The Dominion
October 28, 2000

Our Armies of Hobbits
Staff Reporter

There is simply no pleasing some people. Just as the Hollywood producers of the Lord of the Rings trilogy start worrying that production costs are climbing spectacularly, in comes NZ First MP Ron Mark with the churlish complaint that Peter Jackson and his Tolkienesque team are getting the services of our armed forces on the cheap, The Dominion writes in an editorial.

Sock it to them, says Mr Mark. Never mind the international perspective – soak them for every buck private carrying a spear and every engineer helping to build a road or a rampart.

If our current antiquated military hardware fits in nicely with the style of Middle Earth, then charge them a few million dollars more for that as well.

This is a depressingly small-minded attitude.
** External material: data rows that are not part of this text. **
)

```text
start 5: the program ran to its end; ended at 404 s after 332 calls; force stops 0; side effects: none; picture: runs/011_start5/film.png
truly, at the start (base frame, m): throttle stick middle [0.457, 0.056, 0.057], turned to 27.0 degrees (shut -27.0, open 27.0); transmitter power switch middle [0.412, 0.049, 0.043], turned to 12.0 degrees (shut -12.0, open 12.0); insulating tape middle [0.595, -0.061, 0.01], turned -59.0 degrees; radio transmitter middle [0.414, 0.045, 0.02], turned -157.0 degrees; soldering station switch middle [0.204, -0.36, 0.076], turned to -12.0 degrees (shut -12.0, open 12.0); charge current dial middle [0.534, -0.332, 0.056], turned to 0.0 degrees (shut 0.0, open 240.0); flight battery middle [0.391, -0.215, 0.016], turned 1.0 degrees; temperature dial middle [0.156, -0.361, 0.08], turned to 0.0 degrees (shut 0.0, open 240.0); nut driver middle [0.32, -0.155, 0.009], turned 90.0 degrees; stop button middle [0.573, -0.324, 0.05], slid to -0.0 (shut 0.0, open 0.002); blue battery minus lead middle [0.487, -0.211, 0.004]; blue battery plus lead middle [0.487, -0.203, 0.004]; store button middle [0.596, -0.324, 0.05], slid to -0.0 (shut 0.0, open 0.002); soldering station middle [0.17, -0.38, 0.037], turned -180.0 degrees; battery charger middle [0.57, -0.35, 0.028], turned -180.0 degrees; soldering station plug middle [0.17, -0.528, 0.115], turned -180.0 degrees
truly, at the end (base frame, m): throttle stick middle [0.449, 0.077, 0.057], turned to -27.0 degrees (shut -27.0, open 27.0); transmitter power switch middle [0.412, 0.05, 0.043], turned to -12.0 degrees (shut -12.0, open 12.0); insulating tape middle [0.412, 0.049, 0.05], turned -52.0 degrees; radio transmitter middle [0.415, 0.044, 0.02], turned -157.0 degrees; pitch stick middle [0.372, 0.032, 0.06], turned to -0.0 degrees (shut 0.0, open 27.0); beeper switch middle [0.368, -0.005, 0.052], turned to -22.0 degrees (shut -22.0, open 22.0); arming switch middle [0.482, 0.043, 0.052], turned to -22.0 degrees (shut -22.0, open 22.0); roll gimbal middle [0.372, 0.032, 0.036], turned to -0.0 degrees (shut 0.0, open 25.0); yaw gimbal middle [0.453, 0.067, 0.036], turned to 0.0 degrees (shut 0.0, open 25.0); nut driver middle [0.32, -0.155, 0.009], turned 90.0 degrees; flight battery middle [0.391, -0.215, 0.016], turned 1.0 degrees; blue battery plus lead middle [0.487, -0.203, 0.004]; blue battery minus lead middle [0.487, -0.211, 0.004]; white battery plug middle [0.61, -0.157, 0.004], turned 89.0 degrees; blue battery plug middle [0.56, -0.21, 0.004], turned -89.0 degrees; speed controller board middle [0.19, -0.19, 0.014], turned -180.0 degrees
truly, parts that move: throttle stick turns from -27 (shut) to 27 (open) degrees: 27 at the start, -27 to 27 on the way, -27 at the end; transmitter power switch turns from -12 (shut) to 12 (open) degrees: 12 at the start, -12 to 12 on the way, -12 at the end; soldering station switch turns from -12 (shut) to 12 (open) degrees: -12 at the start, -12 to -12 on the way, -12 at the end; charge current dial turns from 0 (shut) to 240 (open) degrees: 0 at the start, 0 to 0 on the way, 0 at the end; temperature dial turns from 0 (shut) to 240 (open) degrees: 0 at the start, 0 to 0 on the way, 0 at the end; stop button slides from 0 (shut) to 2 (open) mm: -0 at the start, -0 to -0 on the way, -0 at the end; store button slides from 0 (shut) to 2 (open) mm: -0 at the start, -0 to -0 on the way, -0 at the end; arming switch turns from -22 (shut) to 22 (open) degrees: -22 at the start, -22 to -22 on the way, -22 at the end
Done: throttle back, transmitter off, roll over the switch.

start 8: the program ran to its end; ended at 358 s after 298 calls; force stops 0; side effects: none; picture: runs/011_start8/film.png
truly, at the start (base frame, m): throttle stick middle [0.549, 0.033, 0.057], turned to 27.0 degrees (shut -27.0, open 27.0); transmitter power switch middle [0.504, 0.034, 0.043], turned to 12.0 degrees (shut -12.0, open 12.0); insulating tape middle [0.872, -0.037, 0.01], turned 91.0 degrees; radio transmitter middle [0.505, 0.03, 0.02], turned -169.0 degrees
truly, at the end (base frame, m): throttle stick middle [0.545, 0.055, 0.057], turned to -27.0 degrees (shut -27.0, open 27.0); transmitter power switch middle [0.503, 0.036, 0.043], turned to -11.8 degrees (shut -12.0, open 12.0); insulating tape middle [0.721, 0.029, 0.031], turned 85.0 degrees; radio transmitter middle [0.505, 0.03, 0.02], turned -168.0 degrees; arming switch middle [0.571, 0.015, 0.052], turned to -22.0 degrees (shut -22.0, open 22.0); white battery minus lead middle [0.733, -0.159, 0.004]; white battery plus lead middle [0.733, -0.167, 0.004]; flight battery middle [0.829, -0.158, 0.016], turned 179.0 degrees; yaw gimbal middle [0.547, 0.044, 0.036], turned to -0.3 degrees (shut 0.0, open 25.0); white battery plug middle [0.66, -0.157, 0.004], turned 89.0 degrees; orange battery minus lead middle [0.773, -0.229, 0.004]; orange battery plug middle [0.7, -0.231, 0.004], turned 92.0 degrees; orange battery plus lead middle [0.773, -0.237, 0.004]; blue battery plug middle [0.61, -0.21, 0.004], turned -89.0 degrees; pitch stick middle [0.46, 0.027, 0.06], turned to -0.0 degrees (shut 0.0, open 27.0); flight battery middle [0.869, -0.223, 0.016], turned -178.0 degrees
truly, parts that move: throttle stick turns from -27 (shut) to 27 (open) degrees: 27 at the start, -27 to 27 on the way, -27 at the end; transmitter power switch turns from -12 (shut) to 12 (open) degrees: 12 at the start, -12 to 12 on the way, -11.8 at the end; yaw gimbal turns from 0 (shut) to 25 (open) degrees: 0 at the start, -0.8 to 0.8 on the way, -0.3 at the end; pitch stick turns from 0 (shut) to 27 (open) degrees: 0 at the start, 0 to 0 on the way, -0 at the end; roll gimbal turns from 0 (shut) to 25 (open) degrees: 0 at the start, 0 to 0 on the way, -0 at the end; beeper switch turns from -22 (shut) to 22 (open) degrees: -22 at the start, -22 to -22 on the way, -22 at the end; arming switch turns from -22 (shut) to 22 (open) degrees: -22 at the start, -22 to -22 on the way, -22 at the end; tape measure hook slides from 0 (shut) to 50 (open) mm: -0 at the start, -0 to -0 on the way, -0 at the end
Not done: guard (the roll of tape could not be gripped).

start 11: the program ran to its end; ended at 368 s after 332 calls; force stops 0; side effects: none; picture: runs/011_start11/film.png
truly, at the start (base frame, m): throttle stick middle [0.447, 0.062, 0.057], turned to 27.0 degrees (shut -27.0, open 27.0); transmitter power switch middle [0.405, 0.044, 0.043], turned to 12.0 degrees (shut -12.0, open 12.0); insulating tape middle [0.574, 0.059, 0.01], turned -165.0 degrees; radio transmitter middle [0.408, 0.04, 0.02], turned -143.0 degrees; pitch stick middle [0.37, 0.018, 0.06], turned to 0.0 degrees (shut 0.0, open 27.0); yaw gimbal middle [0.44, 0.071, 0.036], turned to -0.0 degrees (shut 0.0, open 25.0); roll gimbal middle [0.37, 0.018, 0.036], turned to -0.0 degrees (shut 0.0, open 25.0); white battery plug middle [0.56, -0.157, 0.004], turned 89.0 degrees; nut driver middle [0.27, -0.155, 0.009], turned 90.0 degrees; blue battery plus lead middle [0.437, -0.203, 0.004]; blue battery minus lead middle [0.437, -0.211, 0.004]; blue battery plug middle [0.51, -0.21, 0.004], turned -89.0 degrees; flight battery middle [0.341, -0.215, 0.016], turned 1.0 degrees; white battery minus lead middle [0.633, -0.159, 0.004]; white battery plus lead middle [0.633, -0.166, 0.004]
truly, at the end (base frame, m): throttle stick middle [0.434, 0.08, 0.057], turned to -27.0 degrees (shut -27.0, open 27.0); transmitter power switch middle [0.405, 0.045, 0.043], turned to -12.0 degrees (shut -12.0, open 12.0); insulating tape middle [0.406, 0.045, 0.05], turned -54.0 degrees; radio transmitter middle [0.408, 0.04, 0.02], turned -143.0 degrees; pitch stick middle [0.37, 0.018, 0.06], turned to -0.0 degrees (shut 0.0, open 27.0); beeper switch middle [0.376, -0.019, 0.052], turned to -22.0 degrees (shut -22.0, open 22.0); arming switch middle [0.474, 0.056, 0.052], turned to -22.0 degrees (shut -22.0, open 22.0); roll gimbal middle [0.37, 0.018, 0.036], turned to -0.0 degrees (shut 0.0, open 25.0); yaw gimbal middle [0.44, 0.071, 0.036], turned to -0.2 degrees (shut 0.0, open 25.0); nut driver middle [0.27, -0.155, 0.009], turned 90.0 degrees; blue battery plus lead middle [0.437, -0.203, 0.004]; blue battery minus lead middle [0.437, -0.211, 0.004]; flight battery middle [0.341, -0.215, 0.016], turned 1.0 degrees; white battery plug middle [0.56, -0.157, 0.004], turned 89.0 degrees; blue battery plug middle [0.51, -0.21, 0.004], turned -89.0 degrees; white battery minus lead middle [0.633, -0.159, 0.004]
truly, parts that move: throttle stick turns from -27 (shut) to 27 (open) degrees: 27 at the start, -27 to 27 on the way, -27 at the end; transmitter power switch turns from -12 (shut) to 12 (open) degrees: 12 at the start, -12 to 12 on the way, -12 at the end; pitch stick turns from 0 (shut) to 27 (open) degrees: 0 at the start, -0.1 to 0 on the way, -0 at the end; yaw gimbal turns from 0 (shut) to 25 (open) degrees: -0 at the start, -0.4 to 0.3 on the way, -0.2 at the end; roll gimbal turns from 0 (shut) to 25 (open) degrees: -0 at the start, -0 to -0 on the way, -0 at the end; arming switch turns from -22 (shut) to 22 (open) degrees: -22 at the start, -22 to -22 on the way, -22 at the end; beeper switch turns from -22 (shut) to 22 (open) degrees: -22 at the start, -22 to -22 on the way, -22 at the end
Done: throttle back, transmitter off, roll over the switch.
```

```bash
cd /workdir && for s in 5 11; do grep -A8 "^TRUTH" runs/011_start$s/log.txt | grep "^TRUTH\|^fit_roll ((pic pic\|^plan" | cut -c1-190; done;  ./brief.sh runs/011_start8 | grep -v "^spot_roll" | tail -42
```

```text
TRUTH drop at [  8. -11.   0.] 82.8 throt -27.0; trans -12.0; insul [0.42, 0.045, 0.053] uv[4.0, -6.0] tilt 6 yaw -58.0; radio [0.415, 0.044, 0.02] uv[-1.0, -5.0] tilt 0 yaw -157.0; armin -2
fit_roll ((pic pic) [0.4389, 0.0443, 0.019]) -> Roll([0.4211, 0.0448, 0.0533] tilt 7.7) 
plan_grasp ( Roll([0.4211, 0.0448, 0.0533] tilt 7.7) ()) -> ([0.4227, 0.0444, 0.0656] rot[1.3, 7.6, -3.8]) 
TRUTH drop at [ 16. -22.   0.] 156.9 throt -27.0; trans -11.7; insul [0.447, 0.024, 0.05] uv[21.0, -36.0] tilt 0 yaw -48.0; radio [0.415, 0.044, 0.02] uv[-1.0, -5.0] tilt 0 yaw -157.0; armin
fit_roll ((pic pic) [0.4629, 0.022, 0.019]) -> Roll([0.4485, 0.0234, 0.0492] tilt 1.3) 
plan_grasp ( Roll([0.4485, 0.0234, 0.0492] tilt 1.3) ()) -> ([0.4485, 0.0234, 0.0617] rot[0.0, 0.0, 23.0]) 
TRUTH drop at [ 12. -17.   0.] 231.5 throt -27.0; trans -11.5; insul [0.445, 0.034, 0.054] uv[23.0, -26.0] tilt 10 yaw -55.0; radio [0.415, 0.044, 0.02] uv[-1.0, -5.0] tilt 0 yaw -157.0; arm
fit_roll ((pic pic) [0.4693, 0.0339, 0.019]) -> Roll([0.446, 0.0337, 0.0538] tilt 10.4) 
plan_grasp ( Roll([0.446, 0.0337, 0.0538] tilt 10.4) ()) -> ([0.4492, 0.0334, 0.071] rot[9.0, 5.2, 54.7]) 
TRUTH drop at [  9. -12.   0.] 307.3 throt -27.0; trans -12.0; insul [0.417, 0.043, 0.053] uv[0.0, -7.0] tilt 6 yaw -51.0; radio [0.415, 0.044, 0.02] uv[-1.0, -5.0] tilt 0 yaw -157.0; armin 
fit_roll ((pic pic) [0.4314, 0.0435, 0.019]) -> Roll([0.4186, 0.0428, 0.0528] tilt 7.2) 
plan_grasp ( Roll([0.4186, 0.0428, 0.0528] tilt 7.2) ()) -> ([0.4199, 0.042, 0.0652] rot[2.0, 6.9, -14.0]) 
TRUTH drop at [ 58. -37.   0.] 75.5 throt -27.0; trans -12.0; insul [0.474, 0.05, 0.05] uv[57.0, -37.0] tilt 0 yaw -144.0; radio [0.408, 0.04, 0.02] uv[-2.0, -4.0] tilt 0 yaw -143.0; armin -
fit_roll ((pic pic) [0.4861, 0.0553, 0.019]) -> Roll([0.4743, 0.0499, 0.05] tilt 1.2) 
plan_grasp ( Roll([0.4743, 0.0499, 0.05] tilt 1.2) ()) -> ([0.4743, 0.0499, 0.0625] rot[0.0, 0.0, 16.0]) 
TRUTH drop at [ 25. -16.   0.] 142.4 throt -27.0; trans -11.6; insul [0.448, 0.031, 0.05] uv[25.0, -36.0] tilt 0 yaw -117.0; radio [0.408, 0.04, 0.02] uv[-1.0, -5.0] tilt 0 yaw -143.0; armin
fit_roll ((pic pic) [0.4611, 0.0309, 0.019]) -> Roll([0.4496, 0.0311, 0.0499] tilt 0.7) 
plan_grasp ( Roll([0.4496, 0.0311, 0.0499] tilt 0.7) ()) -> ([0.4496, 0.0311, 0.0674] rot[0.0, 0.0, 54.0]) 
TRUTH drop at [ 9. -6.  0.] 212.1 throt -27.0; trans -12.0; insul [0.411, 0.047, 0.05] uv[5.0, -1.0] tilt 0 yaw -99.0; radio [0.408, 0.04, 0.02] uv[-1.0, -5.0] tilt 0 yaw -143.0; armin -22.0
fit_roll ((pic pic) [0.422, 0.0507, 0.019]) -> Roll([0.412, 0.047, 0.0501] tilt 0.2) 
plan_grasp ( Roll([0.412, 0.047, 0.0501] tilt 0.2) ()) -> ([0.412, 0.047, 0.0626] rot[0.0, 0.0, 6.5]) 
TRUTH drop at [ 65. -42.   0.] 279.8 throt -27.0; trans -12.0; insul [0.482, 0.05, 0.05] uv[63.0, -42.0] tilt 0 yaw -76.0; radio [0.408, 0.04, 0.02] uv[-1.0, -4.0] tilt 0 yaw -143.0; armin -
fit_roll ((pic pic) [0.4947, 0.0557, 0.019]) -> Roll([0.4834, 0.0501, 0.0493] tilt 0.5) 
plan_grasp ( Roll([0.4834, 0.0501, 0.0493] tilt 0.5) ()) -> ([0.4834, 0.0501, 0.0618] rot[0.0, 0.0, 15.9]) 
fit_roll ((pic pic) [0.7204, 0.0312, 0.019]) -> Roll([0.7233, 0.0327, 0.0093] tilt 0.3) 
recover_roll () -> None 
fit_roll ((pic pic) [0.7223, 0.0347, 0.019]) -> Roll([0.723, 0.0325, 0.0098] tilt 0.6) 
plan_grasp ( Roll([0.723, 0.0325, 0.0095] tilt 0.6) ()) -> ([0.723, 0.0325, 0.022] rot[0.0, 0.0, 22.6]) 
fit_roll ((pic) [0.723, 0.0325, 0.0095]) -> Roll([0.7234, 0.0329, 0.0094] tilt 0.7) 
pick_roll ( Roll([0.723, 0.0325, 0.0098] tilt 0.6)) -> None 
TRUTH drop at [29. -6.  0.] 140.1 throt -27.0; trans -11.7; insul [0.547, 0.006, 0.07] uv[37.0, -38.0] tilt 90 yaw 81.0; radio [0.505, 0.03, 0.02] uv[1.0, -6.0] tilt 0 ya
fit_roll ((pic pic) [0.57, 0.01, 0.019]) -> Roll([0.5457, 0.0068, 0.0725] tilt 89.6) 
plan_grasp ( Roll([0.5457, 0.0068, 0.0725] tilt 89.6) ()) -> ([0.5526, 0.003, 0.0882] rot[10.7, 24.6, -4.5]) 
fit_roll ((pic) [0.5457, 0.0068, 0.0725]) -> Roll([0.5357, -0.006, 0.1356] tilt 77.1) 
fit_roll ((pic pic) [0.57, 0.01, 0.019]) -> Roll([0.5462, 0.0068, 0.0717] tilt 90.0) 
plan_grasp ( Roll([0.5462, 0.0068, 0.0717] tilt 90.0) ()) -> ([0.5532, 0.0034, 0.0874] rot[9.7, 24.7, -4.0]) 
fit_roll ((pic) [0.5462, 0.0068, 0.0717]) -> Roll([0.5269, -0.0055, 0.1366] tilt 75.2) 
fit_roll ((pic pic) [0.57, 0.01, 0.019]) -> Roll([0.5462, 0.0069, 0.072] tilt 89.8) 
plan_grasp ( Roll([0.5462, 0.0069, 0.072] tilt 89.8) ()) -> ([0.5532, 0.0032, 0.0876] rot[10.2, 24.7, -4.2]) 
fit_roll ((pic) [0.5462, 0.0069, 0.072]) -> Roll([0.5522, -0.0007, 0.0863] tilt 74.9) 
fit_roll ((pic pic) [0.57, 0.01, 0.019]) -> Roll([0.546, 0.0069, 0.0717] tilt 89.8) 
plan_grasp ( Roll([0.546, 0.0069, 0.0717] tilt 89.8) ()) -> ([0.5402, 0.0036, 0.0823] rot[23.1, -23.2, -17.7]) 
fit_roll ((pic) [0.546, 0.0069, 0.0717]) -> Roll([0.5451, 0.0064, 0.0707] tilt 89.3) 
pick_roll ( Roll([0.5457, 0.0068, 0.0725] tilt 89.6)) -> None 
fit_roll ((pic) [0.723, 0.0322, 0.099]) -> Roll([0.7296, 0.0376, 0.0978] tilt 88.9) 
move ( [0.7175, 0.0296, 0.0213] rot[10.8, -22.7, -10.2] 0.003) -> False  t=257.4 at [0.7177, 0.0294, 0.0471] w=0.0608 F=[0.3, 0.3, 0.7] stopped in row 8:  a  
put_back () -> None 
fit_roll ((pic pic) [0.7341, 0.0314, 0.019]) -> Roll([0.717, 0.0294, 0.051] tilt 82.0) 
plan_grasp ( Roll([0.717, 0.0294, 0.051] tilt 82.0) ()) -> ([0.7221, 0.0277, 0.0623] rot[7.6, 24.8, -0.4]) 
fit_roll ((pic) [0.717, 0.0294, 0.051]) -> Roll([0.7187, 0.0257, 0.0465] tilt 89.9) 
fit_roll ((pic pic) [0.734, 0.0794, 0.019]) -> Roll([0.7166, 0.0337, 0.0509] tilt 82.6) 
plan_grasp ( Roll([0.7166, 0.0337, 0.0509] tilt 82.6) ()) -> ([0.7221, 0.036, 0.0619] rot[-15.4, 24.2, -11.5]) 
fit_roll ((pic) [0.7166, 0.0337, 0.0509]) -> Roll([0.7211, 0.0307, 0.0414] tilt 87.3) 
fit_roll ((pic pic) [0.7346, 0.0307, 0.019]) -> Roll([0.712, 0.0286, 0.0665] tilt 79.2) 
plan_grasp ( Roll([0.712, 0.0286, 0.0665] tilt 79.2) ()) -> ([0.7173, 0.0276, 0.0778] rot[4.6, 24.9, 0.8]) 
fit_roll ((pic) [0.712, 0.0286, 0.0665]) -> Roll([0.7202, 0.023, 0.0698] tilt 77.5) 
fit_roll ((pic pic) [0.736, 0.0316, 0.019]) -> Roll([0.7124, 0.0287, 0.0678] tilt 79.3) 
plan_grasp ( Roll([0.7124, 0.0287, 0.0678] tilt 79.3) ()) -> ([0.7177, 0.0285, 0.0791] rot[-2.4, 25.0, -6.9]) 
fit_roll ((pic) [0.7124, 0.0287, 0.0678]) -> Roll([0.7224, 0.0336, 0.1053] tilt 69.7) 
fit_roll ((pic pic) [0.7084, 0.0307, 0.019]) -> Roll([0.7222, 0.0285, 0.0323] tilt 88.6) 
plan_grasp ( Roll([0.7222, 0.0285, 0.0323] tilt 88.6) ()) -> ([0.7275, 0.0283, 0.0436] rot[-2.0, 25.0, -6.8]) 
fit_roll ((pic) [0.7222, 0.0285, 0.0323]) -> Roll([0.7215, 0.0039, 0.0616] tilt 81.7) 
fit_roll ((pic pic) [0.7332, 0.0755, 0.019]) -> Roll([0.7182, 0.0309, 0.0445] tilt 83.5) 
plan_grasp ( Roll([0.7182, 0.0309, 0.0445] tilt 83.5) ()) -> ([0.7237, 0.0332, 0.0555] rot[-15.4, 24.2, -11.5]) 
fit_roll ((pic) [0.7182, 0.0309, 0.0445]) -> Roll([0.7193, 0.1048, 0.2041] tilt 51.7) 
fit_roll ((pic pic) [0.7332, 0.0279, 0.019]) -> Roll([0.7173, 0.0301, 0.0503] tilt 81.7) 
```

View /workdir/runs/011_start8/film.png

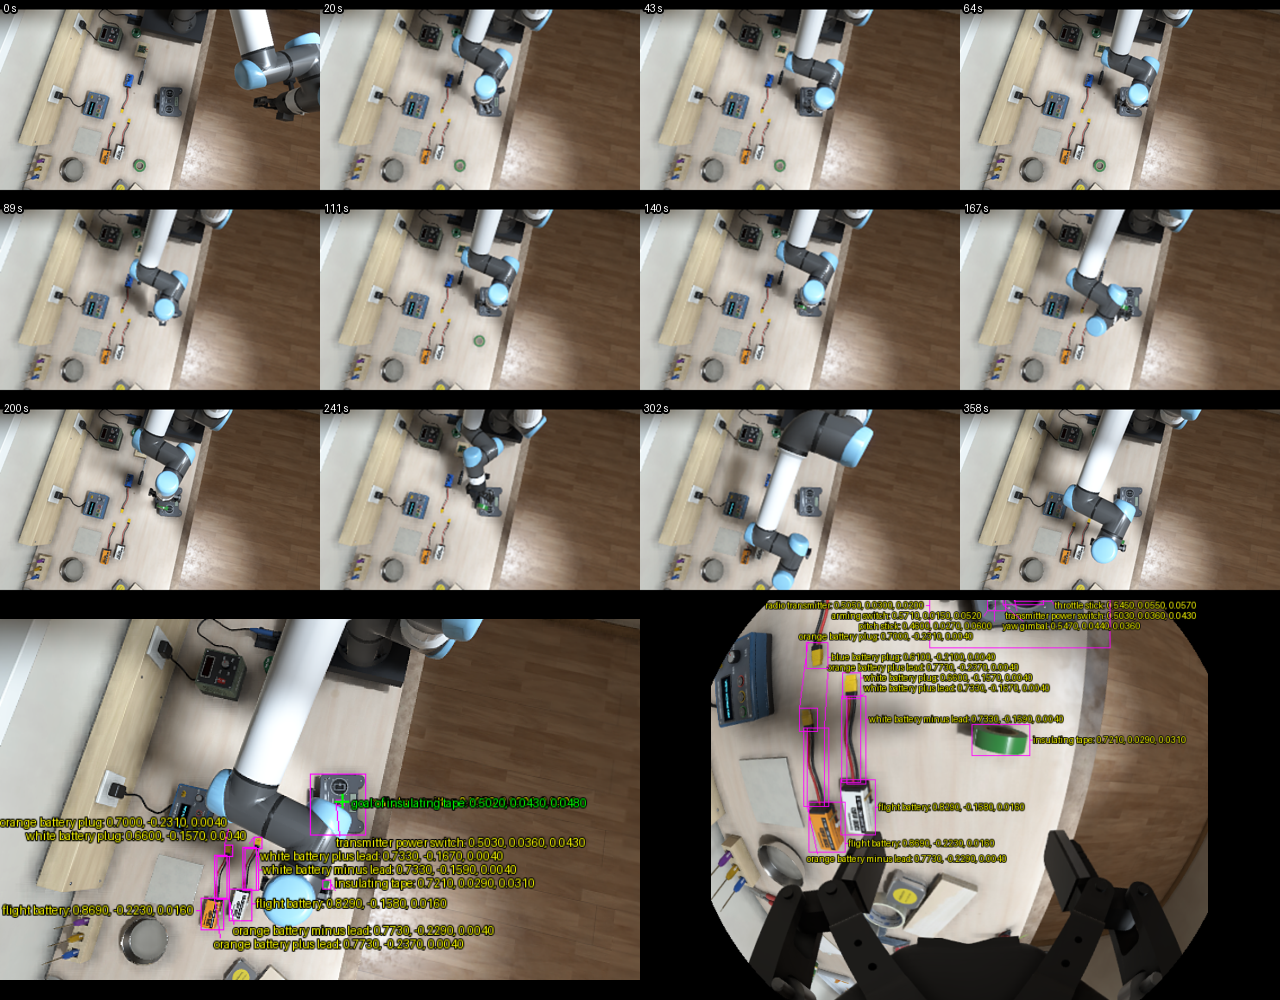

It can only be hoped that our military planners are capable of taking the wider view.

After all, they now have at their disposal a priceless asset in the shape of the talented Mr Jackson, whose skills in the art of visual effects are second to none.

It would be a shame to waste their potential in the longer term over the negligible price of a mess of culvert-building pottage.

For starters, most of our army is pinned down in Timor, so the resources used in filming are not that extensive.

Furthermore, our shrewd top brass will very likely have struck a deal with super-illusionist Jackson which in coming years will mean that the world will be overawed by our apparent military might.

Just as the Soviets at the height of the Cold War used psych-war trickery to frighten the world into believing they had more rockets and guns than was the case, so too could New Zealand deter a future aggressor using similar legerdemain.

Employing the latest optical illusions developed in a shed "somewhere in Wellington", Mr Jackson might well perfect film that would convince the world that we have war-making marvels that would ordinarily cost billions to develop . . .

There would be Harvard aircraft powered by aspirin that can travel in space at Mach 9 and disappear in the twinkling of an eye; swarms of fanatical AK47-toting hobbits in blue helmets egged on by scores of handsome windswept generals (all looking suspiciously like Sir Ian McKellen); field radios that work over prodigious distances even though they look oddly like standard World War II apparatus; and, using a computer variant of the old "six-shooter that kills a thousand Indians" trick, our armed forces would never, ever be seen to run out of ammunition.

Through the black arts of film deception, this country could go so far as to persuade the world that it might possess nuclear weapons, if only by manipulating some old TV images of Mt Ngauruhoe blowing its top. (That is probably what the Indians and Pakistanis do – though we could back it up with the "proof" of a decent-sized earthquake.)

So let us treasure our unique strengths in this dangerous and duplicitous world. Most countries would give their eye-teeth to have a master-technician of this quality.

If we play our cards right, we may yet see Mr Jackson become the first man in history to receive a Nobel Peace Prize and an Oscar on the same night.